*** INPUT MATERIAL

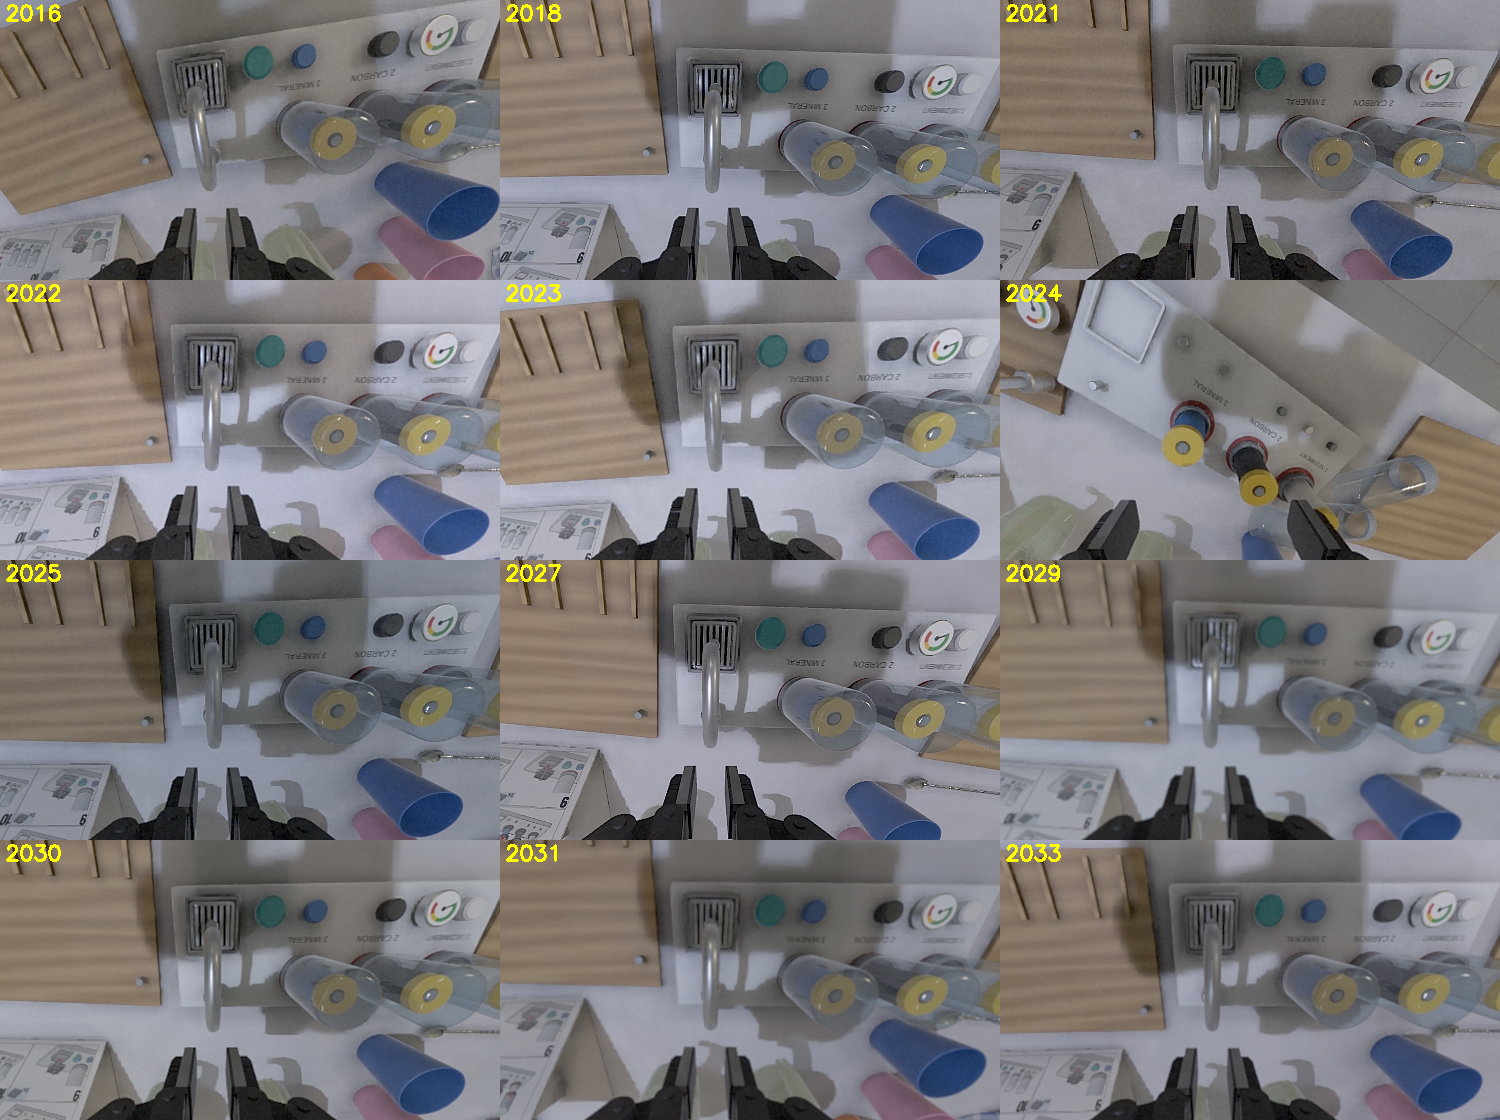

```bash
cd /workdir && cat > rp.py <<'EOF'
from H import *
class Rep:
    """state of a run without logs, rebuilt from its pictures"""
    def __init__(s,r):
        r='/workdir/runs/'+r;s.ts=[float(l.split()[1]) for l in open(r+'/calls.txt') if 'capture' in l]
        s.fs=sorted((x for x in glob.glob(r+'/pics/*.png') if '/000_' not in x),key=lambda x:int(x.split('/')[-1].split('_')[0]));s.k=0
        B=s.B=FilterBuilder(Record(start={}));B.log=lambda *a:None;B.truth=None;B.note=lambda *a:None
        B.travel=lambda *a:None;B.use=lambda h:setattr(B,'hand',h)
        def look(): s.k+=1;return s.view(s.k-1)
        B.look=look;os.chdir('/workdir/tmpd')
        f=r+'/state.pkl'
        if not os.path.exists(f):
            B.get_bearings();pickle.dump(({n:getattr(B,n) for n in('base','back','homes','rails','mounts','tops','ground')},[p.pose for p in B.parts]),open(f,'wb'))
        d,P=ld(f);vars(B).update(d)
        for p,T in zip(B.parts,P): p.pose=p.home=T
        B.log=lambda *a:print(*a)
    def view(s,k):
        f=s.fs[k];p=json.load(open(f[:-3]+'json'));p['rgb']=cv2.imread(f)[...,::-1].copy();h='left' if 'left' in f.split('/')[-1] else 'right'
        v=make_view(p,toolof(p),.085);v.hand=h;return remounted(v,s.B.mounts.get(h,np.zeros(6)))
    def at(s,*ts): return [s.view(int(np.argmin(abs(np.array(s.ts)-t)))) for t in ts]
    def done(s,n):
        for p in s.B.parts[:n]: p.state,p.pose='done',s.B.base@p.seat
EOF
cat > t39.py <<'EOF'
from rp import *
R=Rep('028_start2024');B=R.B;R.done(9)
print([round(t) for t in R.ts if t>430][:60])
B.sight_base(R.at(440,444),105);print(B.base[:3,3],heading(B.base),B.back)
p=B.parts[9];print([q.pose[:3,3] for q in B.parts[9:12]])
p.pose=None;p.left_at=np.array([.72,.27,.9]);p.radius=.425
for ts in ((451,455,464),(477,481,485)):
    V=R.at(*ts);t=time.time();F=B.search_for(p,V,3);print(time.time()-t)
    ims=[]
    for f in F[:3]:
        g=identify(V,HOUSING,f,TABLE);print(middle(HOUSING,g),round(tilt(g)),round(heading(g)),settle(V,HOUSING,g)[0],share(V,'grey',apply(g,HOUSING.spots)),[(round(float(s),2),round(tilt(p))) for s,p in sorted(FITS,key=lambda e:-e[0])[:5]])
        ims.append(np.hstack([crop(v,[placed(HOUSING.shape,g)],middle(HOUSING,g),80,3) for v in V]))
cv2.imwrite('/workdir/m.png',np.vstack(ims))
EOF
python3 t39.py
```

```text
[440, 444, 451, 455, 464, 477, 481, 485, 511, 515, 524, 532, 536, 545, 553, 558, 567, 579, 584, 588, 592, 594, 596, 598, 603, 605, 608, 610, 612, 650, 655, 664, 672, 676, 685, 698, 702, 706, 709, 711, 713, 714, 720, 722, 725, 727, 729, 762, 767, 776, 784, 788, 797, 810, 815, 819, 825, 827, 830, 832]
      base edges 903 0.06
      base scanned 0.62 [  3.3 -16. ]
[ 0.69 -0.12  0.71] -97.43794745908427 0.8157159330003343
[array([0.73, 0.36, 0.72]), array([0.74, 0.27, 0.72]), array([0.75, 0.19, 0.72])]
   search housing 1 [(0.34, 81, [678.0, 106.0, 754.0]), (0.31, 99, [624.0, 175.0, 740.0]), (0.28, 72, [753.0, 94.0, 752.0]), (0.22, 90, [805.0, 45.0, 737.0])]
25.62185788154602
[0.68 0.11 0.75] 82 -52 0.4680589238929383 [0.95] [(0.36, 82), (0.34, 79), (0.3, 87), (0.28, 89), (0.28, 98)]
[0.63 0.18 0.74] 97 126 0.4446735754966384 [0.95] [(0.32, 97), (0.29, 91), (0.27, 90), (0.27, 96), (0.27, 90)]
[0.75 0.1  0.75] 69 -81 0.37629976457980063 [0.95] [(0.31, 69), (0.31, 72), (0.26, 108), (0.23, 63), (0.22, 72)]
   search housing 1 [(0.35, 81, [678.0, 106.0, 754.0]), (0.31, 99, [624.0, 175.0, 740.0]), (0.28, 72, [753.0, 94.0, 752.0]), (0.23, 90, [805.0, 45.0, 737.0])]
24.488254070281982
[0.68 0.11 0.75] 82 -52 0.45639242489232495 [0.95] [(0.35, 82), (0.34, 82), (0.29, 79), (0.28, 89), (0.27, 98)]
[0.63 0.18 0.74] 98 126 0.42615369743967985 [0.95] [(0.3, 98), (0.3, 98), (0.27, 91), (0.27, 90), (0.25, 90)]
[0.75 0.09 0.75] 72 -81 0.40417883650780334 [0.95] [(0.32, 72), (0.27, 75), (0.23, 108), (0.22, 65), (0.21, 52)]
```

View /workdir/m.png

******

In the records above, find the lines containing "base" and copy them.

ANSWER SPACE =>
            B.get_bearings();pickle.dump(({n:getattr(B,n) for n in('base','back','homes','rails','mounts','tops','ground')},[p.pose for p in B.parts]),open(f,'wb'))
        for p in s.B.parts[:n]: p.state,p.pose='done',s.B.base@p.seat
B.sight_base(R.at(440,444),105);print(B.base[:3,3],heading(B.base),B.back)
      base edges 903 0.06
      base scanned 0.62 [  3.3 -16. ]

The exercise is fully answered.